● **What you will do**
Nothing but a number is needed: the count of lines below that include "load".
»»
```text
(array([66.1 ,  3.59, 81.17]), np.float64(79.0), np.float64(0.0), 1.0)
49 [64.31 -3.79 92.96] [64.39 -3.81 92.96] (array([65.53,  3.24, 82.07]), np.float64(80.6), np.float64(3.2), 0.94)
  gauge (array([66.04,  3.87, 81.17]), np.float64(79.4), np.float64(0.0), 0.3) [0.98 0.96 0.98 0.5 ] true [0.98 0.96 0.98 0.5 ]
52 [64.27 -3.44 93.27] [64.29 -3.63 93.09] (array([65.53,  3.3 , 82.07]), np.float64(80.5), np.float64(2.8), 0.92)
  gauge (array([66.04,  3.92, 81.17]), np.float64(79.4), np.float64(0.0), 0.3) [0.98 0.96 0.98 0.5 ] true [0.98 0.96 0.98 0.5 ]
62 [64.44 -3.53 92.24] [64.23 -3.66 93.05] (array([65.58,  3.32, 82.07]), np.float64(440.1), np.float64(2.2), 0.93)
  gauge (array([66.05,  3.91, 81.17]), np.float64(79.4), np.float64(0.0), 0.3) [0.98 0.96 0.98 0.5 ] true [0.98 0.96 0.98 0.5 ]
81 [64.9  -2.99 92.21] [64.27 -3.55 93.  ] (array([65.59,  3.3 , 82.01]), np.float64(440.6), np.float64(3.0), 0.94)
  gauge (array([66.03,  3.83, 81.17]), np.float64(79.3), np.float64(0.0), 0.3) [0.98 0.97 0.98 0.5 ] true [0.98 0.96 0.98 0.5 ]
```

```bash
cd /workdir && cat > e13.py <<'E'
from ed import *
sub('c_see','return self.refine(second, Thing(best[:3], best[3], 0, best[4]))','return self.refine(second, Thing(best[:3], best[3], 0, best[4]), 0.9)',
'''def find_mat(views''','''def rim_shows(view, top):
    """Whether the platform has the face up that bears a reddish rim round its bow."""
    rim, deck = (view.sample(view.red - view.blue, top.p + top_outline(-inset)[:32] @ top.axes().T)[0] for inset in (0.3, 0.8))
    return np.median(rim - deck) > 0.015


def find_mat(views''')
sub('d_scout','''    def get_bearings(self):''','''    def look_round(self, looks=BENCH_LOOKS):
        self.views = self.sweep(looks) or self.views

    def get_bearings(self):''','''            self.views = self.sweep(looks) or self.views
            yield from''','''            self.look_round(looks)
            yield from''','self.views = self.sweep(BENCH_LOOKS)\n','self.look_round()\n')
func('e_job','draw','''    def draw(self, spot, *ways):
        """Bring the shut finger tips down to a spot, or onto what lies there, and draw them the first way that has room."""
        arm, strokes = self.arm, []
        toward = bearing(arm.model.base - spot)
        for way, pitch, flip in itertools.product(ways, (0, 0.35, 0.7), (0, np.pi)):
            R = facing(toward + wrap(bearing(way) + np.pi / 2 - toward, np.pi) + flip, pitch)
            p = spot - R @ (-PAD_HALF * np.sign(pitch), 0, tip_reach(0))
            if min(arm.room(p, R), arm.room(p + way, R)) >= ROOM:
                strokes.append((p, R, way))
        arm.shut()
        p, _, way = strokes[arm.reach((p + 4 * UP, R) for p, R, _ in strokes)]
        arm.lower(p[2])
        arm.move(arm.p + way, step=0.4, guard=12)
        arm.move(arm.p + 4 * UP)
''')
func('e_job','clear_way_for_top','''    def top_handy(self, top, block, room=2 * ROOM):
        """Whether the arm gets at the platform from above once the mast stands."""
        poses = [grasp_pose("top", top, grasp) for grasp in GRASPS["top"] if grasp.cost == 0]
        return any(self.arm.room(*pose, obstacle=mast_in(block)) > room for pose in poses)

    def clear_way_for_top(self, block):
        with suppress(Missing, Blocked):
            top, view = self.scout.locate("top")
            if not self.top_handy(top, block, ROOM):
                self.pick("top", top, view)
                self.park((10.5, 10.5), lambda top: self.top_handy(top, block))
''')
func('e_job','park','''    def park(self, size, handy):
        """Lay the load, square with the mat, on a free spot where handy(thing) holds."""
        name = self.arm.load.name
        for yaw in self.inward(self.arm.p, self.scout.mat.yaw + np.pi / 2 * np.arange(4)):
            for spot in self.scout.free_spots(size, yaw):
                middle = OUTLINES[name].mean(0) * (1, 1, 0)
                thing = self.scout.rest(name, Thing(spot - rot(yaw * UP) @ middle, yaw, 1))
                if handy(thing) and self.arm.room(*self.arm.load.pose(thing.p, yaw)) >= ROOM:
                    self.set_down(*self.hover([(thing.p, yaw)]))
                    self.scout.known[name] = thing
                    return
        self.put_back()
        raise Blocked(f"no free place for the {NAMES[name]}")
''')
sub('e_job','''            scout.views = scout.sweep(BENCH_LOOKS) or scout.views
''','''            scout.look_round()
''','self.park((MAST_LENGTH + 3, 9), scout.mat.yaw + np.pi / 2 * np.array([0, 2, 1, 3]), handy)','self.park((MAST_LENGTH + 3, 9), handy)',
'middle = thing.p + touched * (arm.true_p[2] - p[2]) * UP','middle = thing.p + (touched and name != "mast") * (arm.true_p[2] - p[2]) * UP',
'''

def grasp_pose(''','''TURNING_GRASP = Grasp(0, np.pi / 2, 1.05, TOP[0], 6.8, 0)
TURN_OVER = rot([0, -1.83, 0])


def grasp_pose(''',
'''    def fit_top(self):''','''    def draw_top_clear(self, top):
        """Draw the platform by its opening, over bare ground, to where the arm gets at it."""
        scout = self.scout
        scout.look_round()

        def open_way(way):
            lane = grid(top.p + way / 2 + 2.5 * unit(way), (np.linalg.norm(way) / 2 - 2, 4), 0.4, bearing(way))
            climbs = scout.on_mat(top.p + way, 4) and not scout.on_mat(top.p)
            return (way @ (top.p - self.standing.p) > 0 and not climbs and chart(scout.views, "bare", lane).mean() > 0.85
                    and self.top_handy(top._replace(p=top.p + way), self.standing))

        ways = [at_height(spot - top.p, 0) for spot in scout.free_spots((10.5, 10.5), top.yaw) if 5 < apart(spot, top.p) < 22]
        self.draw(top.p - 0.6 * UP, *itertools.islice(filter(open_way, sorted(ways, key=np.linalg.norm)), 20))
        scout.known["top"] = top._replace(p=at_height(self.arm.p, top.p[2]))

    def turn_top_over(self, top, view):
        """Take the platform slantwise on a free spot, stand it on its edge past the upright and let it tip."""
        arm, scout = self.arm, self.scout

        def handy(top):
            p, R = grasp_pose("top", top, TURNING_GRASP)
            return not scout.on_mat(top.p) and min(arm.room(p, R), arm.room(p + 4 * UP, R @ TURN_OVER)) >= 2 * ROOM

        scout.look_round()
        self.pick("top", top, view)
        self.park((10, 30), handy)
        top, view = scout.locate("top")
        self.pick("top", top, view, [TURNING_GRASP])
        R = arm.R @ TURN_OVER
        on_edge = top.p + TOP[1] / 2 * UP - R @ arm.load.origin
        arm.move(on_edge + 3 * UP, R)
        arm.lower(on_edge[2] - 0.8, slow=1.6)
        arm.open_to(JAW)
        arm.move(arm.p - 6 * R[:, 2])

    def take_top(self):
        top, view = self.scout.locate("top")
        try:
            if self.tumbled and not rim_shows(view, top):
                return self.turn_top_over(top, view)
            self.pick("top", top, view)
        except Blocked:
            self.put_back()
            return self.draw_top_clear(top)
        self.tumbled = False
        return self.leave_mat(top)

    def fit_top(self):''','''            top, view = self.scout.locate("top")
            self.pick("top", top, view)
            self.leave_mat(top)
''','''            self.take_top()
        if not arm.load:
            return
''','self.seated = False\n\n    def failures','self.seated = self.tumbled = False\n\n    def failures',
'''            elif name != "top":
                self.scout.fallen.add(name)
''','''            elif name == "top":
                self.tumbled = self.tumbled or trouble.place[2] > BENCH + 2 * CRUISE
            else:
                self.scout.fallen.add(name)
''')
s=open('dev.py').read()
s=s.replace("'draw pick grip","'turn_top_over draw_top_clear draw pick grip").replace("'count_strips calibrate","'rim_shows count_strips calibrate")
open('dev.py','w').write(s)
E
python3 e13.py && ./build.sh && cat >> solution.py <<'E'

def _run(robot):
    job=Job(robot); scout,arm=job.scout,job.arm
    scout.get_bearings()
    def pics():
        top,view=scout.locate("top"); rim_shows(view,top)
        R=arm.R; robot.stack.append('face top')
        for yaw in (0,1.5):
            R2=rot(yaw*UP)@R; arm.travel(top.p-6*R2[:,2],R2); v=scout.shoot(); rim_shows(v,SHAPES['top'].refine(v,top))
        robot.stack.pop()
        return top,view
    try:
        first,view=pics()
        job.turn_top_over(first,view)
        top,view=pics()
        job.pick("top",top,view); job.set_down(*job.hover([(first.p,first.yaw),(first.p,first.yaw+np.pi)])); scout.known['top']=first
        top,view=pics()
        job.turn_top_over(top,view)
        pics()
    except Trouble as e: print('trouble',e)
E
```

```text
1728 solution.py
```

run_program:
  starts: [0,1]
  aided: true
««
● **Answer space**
5